Потому он был рад, когда капельдинер увлек их с Доротеей в сторону и провел коридорами в комнату, заставленную букетами оранжерейных цветов и где разливали по бокалам шампанское, несмотря на дефицит продовольствия. К облегчению Рихарда, Гзовская не стала вспоминать в их коротком любезном разговоре его странную просьбу в Берлине, с которой он обратился к ней чуть больше года назад. Словно и не было меж ними тогда разговора вполголоса о возможности (вернее, невозможности, как она дала намеками понять) танцевать в ее труппе русской из Остланда или не было присланных на адрес виллы в Далеме балетных туфель с запиской.

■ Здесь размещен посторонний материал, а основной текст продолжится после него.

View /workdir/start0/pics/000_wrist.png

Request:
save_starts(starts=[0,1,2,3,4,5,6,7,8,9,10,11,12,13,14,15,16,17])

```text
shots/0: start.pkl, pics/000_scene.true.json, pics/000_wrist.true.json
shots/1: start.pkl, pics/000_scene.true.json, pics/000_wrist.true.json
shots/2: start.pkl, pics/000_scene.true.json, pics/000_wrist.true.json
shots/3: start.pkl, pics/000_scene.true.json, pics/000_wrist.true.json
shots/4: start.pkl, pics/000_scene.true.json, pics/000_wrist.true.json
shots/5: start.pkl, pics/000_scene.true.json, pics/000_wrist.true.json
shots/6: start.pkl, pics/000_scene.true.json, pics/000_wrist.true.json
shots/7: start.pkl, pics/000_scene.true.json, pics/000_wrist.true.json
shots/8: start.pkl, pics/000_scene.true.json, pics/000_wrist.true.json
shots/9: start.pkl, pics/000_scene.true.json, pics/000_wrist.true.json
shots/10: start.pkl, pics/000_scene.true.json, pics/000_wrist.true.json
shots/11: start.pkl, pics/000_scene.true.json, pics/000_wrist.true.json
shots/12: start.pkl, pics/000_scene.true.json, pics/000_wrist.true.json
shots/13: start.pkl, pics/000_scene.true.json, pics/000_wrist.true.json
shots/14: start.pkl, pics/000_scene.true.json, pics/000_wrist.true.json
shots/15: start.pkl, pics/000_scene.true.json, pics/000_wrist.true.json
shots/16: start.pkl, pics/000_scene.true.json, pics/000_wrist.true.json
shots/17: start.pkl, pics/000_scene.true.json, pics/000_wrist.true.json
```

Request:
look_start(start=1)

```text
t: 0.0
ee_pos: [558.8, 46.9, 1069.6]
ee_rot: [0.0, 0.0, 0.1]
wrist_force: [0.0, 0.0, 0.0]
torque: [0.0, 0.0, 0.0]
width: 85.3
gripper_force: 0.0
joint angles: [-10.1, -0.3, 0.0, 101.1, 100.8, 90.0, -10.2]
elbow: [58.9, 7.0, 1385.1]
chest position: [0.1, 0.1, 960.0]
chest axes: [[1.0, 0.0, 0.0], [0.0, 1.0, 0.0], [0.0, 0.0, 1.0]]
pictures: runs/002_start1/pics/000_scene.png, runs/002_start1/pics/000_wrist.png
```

«Это удивительно, что в твоей жизни есть что-то или кто-то, кто заставляет верить в невозможное, кто сворачивает горы или хотя бы делает попытку этого, когда все кончено. Это что-то и помогает пережить все, что встречается на жизненном пути. Для вашей protege все кончено, к сожалению, господин гауптман. И в то же время для нее все только начинается. Я надеюсь на это и желаю ей этого от всего сердца».
Рихард вдруг вспомнил эту записку так отчетливо, словно сам написал ее. Потому что вдруг вспомнил, что перечитывал несколько раз эти фразы после, в полумраке последнего поезда до Эрфурта, гоняя в уме разговор с Гзовской и придумывая, что сказать Ленхен, чтобы не разрушить ее мечты вернуться на сцену. Чтобы не потерять тот волшебный свет в ее больших голубых глазах, который появился в те новогодние праздники. Тогда он даже подумать не мог, что именно одно из ее предательств предоставило ему возможность на несколько часов вернуться в Розенбург и подарить ей эти туфли.
Наверное, из-за этих воспоминаний о том, каким доверчивым идиотом он был, у Рихарда окончательно испортилось настроение в тот вечер. Он был не особо разговорчив, когда они с Доротеей возвращались из оперы. Его не захватывали красивые виды города, который, казалось, словно выпал из общего течения жизни в стране. Здесь, в отличие от других городов Германии, не было следов разрухи бомбежек или взрытых воронками мостовых. Только светомаскировочные шторы на окнах и агитационные плакаты на стенах зданий напоминали о том, что идет война. А горожане не носили на себе печати военного времени, и это оживление вдруг вызвало в Рихарде волну раздражения и какой-то странной злобы. Похожее на те ощущения, что появились в опере, когда он наблюдал за публикой в ложах и партере.
Эти ощущения никуда не ушли. Они плотно вцепились в него своими когтями. Оттого становилось все тяжелее и тяжелее продолжать существовать, играя свою новую роль. Она почти не отличалась от его прежней.